Il y a un moment, à la fin de l’été, où la campagne autour de Dévillac change de voix. Les soirées rallongent les ombres, l’air se rafraîchit d’un coup après le coucher du soleil et, du fond des bois, monte un son grave, rauque, presque irréel.
Nos hôtes qui l’entendent pour la première fois depuis la terrasse nous posent toujours la même question : c’est un animal, ça ?

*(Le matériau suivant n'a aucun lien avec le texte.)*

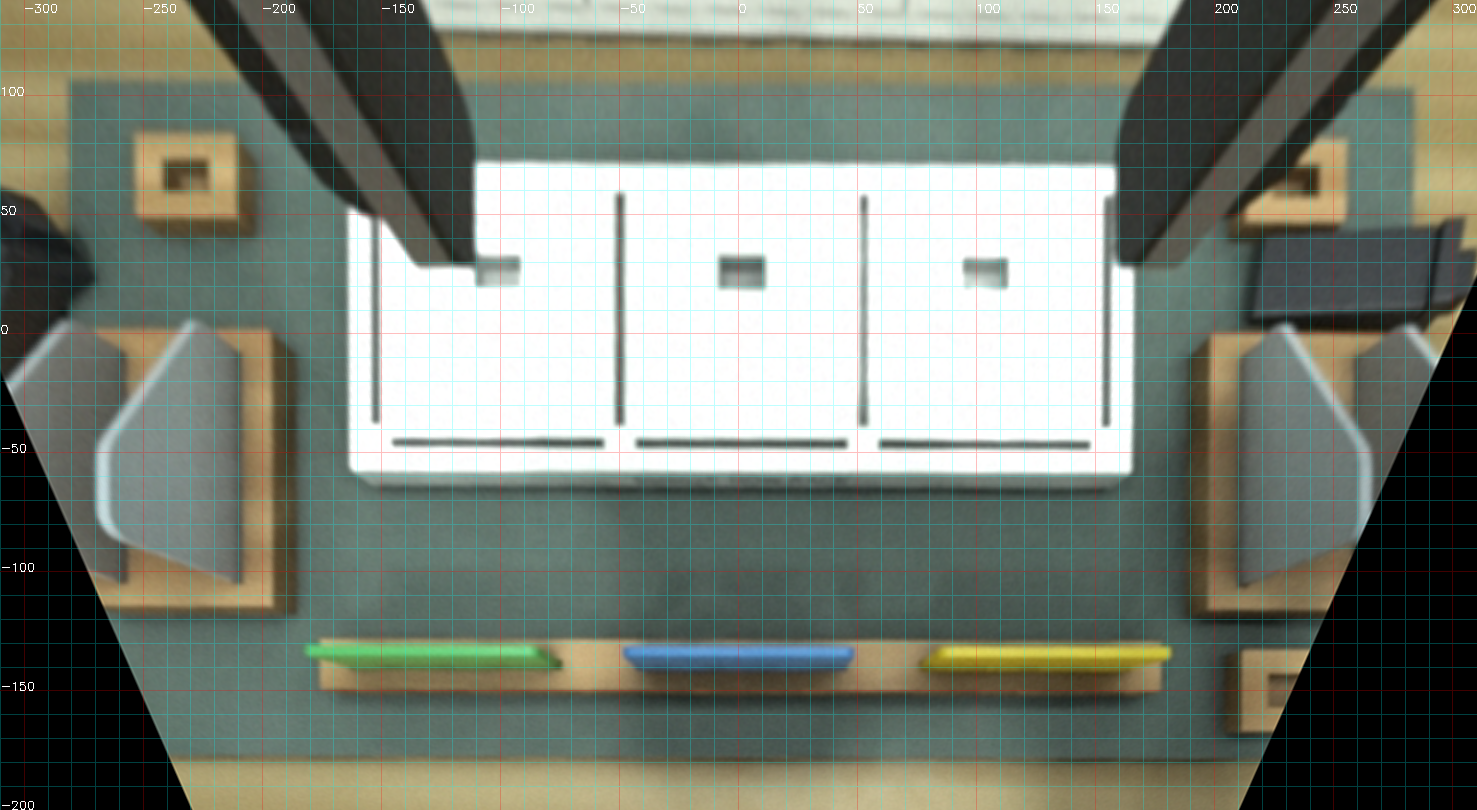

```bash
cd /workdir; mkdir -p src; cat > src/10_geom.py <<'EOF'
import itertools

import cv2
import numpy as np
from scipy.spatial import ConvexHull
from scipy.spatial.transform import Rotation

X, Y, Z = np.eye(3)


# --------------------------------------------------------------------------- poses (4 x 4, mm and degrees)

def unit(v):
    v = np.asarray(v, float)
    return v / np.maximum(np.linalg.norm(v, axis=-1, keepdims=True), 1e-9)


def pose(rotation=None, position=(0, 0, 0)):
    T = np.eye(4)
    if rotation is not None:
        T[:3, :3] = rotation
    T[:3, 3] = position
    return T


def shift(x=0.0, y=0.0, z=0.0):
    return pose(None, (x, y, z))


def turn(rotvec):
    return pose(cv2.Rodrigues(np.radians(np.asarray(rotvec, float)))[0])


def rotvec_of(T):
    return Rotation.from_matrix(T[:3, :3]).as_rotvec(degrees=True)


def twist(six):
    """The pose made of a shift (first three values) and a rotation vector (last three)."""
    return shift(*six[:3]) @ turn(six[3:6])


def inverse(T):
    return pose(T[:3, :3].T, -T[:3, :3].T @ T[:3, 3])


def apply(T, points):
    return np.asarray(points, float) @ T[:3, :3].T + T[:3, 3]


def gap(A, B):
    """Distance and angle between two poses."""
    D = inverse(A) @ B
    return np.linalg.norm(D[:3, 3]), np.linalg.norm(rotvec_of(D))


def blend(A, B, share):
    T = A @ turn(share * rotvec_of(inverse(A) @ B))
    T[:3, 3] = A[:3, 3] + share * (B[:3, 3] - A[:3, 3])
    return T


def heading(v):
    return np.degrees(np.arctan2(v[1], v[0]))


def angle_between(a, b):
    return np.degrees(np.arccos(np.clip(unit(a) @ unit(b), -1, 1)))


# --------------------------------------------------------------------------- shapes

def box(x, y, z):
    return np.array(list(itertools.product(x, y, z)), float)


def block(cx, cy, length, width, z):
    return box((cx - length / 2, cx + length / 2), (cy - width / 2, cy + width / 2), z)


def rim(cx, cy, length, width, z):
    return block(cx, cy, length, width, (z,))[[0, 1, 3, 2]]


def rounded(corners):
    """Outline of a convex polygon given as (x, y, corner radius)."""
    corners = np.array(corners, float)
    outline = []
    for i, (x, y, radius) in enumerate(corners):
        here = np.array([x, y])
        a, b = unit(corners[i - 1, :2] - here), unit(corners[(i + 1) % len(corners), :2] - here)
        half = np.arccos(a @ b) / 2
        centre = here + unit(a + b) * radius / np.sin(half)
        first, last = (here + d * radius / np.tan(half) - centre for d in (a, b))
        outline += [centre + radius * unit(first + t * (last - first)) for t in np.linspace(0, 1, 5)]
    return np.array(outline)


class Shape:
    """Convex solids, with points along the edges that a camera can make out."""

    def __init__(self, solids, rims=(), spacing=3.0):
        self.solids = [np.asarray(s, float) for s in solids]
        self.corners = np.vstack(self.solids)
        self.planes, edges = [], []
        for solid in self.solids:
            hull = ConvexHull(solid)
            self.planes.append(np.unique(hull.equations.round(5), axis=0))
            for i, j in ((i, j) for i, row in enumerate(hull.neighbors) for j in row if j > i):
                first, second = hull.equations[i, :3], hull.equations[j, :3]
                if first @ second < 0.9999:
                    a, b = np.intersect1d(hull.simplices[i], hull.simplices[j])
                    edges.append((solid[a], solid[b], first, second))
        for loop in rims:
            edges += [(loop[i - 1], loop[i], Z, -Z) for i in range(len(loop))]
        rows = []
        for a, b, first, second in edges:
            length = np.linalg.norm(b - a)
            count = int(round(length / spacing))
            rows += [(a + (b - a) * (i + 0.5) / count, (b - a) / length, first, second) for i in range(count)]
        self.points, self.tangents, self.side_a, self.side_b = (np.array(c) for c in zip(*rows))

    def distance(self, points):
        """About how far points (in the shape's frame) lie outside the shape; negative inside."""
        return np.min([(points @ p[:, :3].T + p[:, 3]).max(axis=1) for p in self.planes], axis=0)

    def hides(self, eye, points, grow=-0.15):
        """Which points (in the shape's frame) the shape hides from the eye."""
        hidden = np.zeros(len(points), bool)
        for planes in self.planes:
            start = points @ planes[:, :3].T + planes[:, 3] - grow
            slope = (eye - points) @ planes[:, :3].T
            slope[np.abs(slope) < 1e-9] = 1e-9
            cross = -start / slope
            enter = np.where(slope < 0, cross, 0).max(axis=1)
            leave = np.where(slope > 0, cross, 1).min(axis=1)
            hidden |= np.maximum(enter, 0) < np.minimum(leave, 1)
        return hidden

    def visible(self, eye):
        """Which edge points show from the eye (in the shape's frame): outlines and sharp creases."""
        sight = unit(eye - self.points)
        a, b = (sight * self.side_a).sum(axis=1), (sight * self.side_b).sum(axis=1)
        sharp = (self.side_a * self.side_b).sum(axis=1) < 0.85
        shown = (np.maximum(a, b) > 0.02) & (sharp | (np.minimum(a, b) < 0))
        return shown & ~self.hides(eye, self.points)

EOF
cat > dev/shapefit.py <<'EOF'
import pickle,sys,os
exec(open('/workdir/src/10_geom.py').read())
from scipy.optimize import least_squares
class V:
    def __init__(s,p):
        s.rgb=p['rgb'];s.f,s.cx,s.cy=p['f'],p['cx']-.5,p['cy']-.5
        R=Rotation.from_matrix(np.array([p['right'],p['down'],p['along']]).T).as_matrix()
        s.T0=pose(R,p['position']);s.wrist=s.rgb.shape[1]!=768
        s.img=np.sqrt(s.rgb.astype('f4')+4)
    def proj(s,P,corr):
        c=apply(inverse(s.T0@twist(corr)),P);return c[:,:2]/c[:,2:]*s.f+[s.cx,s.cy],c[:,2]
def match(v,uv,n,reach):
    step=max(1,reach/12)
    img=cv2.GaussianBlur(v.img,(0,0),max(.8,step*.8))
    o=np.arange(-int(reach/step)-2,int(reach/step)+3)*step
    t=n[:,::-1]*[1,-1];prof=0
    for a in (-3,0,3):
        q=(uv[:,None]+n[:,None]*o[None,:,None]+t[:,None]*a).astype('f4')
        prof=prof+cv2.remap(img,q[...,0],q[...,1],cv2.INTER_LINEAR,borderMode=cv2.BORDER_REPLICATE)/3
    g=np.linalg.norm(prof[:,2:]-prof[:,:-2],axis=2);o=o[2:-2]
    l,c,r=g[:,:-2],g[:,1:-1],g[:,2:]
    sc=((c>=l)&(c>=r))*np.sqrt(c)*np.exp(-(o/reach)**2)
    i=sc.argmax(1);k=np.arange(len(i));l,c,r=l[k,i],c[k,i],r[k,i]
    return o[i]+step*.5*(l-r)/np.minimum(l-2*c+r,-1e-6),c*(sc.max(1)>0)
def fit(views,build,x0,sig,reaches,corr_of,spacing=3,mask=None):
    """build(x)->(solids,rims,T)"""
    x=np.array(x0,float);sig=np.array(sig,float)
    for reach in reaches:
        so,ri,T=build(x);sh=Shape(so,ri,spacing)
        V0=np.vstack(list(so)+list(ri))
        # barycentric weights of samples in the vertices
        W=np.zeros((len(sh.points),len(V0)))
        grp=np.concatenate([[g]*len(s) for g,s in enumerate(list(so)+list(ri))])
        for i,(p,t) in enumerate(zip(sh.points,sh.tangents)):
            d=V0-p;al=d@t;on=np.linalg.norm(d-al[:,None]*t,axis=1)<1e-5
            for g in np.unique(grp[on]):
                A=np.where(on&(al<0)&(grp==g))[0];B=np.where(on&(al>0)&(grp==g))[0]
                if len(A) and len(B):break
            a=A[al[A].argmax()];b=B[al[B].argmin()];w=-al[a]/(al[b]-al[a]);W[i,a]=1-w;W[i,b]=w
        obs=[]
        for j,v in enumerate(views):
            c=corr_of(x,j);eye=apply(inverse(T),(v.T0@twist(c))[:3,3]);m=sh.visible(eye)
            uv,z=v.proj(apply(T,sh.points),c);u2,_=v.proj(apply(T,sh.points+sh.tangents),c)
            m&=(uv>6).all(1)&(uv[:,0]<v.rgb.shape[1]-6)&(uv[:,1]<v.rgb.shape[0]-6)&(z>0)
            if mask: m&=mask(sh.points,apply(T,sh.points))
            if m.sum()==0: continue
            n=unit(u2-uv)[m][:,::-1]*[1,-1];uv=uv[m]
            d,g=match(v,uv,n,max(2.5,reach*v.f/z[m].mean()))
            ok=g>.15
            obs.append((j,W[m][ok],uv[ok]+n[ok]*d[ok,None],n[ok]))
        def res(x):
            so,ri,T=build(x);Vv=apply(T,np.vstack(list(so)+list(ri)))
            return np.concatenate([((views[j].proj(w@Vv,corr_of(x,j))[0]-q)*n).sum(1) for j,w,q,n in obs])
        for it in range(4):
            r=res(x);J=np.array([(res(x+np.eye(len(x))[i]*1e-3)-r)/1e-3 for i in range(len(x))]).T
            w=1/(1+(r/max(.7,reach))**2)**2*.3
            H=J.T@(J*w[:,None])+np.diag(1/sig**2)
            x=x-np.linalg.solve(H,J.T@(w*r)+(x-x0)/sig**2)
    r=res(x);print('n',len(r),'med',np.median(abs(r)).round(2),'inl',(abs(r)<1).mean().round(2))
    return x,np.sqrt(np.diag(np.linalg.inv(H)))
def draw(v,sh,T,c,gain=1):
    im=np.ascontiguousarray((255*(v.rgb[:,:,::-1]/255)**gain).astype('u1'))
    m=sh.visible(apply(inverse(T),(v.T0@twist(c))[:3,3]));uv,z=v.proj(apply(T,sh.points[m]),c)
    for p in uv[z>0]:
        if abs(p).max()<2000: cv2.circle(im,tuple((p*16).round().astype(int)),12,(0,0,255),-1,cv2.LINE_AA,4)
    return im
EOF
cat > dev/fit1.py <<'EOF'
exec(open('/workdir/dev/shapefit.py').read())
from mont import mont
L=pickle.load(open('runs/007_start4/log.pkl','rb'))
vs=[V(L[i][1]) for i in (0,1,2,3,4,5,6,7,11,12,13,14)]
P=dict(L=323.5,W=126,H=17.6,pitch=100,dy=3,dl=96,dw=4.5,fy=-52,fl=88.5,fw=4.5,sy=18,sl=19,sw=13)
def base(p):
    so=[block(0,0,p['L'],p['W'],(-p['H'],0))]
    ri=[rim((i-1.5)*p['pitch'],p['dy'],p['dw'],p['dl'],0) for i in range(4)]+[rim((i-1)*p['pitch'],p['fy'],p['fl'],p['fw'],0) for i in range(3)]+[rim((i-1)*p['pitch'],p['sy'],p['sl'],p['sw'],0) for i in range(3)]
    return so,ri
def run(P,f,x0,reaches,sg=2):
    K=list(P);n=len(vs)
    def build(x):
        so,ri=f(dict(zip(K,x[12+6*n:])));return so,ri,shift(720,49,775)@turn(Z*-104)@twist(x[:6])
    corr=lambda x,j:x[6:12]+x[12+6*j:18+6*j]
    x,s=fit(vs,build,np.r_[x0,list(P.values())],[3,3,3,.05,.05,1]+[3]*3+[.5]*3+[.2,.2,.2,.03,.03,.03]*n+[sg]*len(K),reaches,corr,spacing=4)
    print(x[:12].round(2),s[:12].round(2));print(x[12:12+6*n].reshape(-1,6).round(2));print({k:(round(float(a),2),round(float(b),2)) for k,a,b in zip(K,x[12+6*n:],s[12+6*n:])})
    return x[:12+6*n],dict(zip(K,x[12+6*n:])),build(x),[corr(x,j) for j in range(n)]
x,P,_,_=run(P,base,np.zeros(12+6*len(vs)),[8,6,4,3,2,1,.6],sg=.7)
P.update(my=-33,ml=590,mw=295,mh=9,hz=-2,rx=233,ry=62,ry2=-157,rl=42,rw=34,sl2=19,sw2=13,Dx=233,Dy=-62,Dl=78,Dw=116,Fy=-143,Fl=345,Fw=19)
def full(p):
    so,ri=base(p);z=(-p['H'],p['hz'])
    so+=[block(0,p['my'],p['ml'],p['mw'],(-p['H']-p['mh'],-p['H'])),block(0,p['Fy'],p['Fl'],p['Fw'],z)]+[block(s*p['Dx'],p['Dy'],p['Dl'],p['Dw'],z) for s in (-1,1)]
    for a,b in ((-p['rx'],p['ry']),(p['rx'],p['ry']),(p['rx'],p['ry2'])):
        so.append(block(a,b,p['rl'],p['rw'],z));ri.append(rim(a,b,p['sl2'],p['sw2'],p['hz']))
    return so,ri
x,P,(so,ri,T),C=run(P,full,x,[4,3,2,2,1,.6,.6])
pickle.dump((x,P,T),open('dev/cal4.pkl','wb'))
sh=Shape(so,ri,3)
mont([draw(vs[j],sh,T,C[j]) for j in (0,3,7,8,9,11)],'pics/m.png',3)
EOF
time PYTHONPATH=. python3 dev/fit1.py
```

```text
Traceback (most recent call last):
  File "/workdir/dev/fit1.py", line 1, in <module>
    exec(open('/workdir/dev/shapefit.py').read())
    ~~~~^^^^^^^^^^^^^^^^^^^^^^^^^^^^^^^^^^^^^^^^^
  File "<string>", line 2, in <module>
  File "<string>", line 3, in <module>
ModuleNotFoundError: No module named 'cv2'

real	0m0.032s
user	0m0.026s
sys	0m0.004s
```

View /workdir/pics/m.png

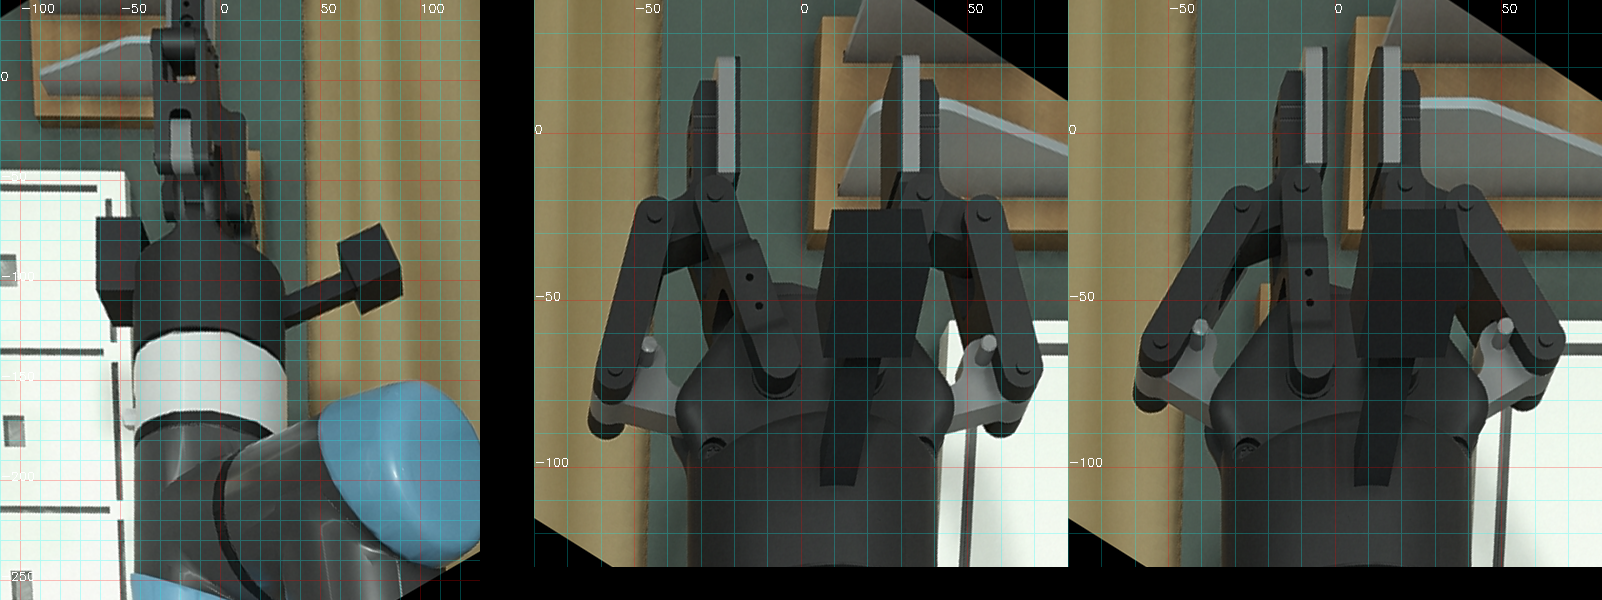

C’est le cerf. Et c’est, à notre avis, l’une des plus belles raisons de venir ici en septembre plutôt qu’en août.
Le brame, en deux minutes
Chaque automne, les cerfs entrent en période de reproduction. Les mâles cessent presque de s’alimenter, marquent leur territoire et se mettent à bramer pour défier leurs rivaux et rassembler les biches. Le son porte à plusieurs kilomètres.
La saison court en gros de la mi-septembre à la mi-octobre, avec un pic autour de la dernière semaine de septembre. Le brame commence à la tombée du jour, s’intensifie au crépuscule et reprend avant l’aube.
Il faut de la patience : certaines soirées, la forêt reste silencieuse une heure durant, puis tout se déclenche d’un coup. Et il faut du silence — le vôtre.
Le rendez-vous du 26 septembre à Vergt-de-Biron
Le comité des fêtes de Vergt-de-Biron organise chaque année une promenade nocturne dans les bois de la commune, encadrée par ses bénévoles. Quatre à cinq kilomètres à pied, dans le noir, avec des gens qui connaissent les lisières et savent où se poster. Rendez-vous devant la salle des fêtes.
Et parce que nous sommes en Périgord, la marche se termine autour d’un tourin, ce bouillon d’ail et d’oignon que l’on sert brûlant — avec, pour ceux qui veulent, le chabrol : un fond de vin rouge versé dans l’assiette presque vide, que l’on boit à même le bord. Après une heure et demie dans la fraîcheur de la nuit, c’est exactement ce qu’il faut.
Vergt-de-Biron est à quelques minutes de route de la maison, de l’autre côté du château de Biron. C’est probablement la sortie la plus dépaysante que l’on puisse faire ici sans quitter le voisinage immédiat.
Y aller par vous-mêmes
Si la date ne tombe pas pendant votre séjour, le brame reste accessible seuls, à condition de bien s’y prendre. Notre conseil : partir vers 19h30, se garer en bord de chemin près d’un bois, couper le moteur et attendre sans bouger. Le meilleur poste d’écoute est souvent la voiture elle-même, vitre baissée.
Trois règles que nous répétons à chaque fois : ne jamais pénétrer dans les sous-bois à la nuit tombée, ne pas éclairer les animaux à la lampe, et ne pas s’approcher. Un cerf en rut est un animal puissant et peu disposé à négocier. On écoute, on ne dérange pas.
C’est aussi ce qui rend l’expérience si particulière : vous n’êtes plus spectateur d’un paysage, vous êtes toléré dedans. Nous vous indiquerons volontiers les deux ou trois chemins qui fonctionnent le mieux autour de Dévillac — il y en a un, à moins de dix minutes à pied du portail, qui nous a rarement déçus.
En pratique
- Randonnée à l’écoute du brame — Vergt-de-Biron, samedi 26 septembre 2026.
- Promenade nocturne de 4 à 5 km, encadrée par les bénévoles du comité des fêtes.
- Rendez-vous devant la salle des fêtes ; tourin et chabrol servis à l’arrivée.
- Chaussures fermées et vêtements chauds indispensables : il fait plus froid qu’on ne le croit.
- Tarif et horaires à confirmer auprès du comité des fêtes.
- Saison du brame : de la mi-septembre à la mi-octobre, avec un pic fin septembre.
Notre conseil : prévoyez une lampe frontale à lumière rouge pour le retour, et laissez les téléphones dans les poches. Le silence fait partie du spectacle.
Septembre chez nous, c’est la piscine encore chaude, les bastides sans la foule, les premières couleurs — et ce grondement dans les bois, le soir venu.